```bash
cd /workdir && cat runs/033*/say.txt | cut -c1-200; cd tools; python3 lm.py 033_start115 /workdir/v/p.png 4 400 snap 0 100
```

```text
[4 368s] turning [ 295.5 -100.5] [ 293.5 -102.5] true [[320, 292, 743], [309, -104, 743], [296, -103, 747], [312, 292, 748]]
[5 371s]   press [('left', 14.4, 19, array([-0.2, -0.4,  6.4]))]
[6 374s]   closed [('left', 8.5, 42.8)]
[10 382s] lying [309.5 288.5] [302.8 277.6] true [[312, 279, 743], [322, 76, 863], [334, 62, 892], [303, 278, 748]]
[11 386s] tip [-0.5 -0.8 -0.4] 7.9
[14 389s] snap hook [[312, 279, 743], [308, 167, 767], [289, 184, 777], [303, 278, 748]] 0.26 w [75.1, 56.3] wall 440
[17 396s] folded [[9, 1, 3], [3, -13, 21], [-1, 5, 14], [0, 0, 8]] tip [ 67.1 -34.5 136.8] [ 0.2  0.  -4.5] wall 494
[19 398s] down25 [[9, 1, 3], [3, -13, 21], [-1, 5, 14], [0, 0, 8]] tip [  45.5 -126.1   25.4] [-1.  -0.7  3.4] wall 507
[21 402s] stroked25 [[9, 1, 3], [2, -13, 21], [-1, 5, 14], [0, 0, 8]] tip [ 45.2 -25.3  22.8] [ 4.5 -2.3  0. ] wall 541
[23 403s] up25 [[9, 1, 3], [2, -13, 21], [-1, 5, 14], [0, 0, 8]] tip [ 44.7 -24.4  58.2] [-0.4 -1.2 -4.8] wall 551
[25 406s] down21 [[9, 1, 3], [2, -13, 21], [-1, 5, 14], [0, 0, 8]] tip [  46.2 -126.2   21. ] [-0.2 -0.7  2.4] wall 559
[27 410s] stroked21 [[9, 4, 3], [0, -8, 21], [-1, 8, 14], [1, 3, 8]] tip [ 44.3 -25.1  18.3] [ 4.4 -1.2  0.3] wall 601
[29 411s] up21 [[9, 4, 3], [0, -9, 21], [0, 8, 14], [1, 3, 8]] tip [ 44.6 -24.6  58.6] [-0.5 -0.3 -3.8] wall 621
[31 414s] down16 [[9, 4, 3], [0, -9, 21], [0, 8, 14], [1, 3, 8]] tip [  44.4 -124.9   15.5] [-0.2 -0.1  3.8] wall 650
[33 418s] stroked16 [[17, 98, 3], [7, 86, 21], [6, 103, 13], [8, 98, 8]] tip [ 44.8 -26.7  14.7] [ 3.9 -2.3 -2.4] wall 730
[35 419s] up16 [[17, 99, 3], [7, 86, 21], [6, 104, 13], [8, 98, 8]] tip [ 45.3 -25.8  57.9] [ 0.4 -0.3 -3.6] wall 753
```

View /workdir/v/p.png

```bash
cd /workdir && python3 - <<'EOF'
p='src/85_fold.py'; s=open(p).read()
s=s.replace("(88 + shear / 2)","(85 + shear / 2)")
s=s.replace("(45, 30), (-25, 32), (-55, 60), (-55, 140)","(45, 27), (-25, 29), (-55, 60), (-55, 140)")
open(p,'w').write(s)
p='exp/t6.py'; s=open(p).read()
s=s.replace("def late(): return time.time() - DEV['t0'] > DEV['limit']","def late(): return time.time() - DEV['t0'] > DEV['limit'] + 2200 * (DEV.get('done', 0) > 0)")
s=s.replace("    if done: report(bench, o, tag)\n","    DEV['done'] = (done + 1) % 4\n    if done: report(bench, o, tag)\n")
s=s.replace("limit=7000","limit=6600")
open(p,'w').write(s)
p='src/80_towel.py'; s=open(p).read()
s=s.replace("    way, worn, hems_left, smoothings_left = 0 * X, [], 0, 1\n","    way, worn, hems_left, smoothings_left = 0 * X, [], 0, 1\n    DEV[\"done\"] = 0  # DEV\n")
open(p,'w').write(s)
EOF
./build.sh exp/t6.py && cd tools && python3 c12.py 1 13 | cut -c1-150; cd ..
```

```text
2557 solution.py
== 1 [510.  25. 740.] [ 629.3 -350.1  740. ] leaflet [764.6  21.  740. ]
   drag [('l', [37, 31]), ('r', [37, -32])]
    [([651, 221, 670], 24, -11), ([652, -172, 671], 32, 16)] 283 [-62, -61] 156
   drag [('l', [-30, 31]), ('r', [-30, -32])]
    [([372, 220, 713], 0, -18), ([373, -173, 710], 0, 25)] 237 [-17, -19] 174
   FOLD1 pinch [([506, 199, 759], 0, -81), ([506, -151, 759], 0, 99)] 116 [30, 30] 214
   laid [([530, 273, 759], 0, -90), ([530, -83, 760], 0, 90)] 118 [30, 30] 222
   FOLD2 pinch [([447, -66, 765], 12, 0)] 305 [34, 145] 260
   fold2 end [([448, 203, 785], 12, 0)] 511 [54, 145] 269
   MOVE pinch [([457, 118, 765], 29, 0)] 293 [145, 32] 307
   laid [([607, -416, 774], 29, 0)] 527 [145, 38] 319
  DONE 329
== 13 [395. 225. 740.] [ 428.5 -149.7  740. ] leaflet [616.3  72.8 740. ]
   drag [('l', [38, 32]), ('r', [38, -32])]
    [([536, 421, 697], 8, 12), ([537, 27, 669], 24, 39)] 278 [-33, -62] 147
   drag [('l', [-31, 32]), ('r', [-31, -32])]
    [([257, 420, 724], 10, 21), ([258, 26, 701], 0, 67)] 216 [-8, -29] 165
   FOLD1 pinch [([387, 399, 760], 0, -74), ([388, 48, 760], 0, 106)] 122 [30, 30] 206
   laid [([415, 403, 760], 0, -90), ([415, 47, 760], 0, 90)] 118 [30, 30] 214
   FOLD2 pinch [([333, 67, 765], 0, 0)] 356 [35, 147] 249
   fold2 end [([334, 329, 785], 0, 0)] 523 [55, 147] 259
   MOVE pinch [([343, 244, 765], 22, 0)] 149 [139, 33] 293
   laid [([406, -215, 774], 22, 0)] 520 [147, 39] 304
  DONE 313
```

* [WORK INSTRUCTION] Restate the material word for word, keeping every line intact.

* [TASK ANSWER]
```bash
cd /workdir && cat runs/033*/say.txt | cut -c1-200; cd tools; python3 lm.py 033_start115 /workdir/v/p.png 4 400 snap 0 100
```

```text
[4 368s] turning [ 295.5 -100.5] [ 293.5 -102.5] true [[320, 292, 743], [309, -104, 743], [296, -103, 747], [312, 292, 748]]
[5 371s]   press [('left', 14.4, 19, array([-0.2, -0.4,  6.4]))]
[6 374s]   closed [('left', 8.5, 42.8)]
[10 382s] lying [309.5 288.5] [302.8 277.6] true [[312, 279, 743], [322, 76, 863], [334, 62, 892], [303, 278, 748]]
[11 386s] tip [-0.5 -0.8 -0.4] 7.9
[14 389s] snap hook [[312, 279, 743], [308, 167, 767], [289, 184, 777], [303, 278, 748]] 0.26 w [75.1, 56.3] wall 440
[17 396s] folded [[9, 1, 3], [3, -13, 21], [-1, 5, 14], [0, 0, 8]] tip [ 67.1 -34.5 136.8] [ 0.2  0.  -4.5] wall 494
[19 398s] down25 [[9, 1, 3], [3, -13, 21], [-1, 5, 14], [0, 0, 8]] tip [  45.5 -126.1   25.4] [-1.  -0.7  3.4] wall 507
[21 402s] stroked25 [[9, 1, 3], [2, -13, 21], [-1, 5, 14], [0, 0, 8]] tip [ 45.2 -25.3  22.8] [ 4.5 -2.3  0. ] wall 541
[23 403s] up25 [[9, 1, 3], [2, -13, 21], [-1, 5, 14], [0, 0, 8]] tip [ 44.7 -24.4  58.2] [-0.4 -1.2 -4.8] wall 551
[25 406s] down21 [[9, 1, 3], [2, -13, 21], [-1, 5, 14], [0, 0, 8]] tip [  46.2 -126.2   21. ] [-0.2 -0.7  2.4] wall 559
[27 410s] stroked21 [[9, 4, 3], [0, -8, 21], [-1, 8, 14], [1, 3, 8]] tip [ 44.3 -25.1  18.3] [ 4.4 -1.2  0.3] wall 601
[29 411s] up21 [[9, 4, 3], [0, -9, 21], [0, 8, 14], [1, 3, 8]] tip [ 44.6 -24.6  58.6] [-0.5 -0.3 -3.8] wall 621
[31 414s] down16 [[9, 4, 3], [0, -9, 21], [0, 8, 14], [1, 3, 8]] tip [  44.4 -124.9   15.5] [-0.2 -0.1  3.8] wall 650
[33 418s] stroked16 [[17, 98, 3], [7, 86, 21], [6, 103, 13], [8, 98, 8]] tip [ 44.8 -26.7  14.7] [ 3.9 -2.3 -2.4] wall 730
[35 419s] up16 [[17, 99, 3], [7, 86, 21], [6, 104, 13], [8, 98, 8]] tip [ 45.3 -25.8  57.9] [ 0.4 -0.3 -3.6] wall 753
```

View /workdir/v/p.png

```bash
cd /workdir && python3 - <<'EOF'
p='src/85_fold.py'; s=open(p).read()
s=s.replace("(88 + shear / 2)","(85 + shear / 2)")
s=s.replace("(45, 30), (-25, 32), (-55, 60), (-55, 140)","(45, 27), (-25, 29), (-55, 60), (-55, 140)")
open(p,'w').write(s)
p='exp/t6.py'; s=open(p).read()
s=s.replace("def late(): return time.time() - DEV['t0'] > DEV['limit']","def late(): return time.time() - DEV['t0'] > DEV['limit'] + 2200 * (DEV.get('done', 0) > 0)")
s=s.replace("    if done: report(bench, o, tag)\n","    DEV['done'] = (done + 1) % 4\n    if done: report(bench, o, tag)\n")
s=s.replace("limit=7000","limit=6600")
open(p,'w').write(s)
p='src/80_towel.py'; s=open(p).read()
s=s.replace("    way, worn, hems_left, smoothings_left = 0 * X, [], 0, 1\n","    way, worn, hems_left, smoothings_left = 0 * X, [], 0, 1\n    DEV[\"done\"] = 0  # DEV\n")
open(p,'w').write(s)
EOF
./build.sh exp/t6.py && cd tools && python3 c12.py 1 13 | cut -c1-150; cd ..
```

```text
2557 solution.py
== 1 [510.  25. 740.] [ 629.3 -350.1  740. ] leaflet [764.6  21.  740. ]
   drag [('l', [37, 31]), ('r', [37, -32])]
    [([651, 221, 670], 24, -11), ([652, -172, 671], 32, 16)] 283 [-62, -61] 156
   drag [('l', [-30, 31]), ('r', [-30, -32])]
    [([372, 220, 713], 0, -18), ([373, -173, 710], 0, 25)] 237 [-17, -19] 174
   FOLD1 pinch [([506, 199, 759], 0, -81), ([506, -151, 759], 0, 99)] 116 [30, 30] 214
   laid [([530, 273, 759], 0, -90), ([530, -83, 760], 0, 90)] 118 [30, 30] 222
   FOLD2 pinch [([447, -66, 765], 12, 0)] 305 [34, 145] 260
   fold2 end [([448, 203, 785], 12, 0)] 511 [54, 145] 269
   MOVE pinch [([457, 118, 765], 29, 0)] 293 [145, 32] 307
   laid [([607, -416, 774], 29, 0)] 527 [145, 38] 319
  DONE 329
== 13 [395. 225. 740.] [ 428.5 -149.7  740. ] leaflet [616.3  72.8 740. ]
   drag [('l', [38, 32]), ('r', [38, -32])]
    [([536, 421, 697], 8, 12), ([537, 27, 669], 24, 39)] 278 [-33, -62] 147
   drag [('l', [-31, 32]), ('r', [-31, -32])]
    [([257, 420, 724], 10, 21), ([258, 26, 701], 0, 67)] 216 [-8, -29] 165
   FOLD1 pinch [([387, 399, 760], 0, -74), ([388, 48, 760], 0, 106)] 122 [30, 30] 206
   laid [([415, 403, 760], 0, -90), ([415, 47, 760], 0, 90)] 118 [30, 30] 214
   FOLD2 pinch [([333, 67, 765], 0, 0)] 356 [35, 147] 249
   fold2 end [([334, 329, 785], 0, 0)] 523 [55, 147] 259
   MOVE pinch [([343, 244, 765], 22, 0)] 149 [139, 33] 293
   laid [([406, -215, 774], 22, 0)] 520 [147, 39] 304
  DONE 313
```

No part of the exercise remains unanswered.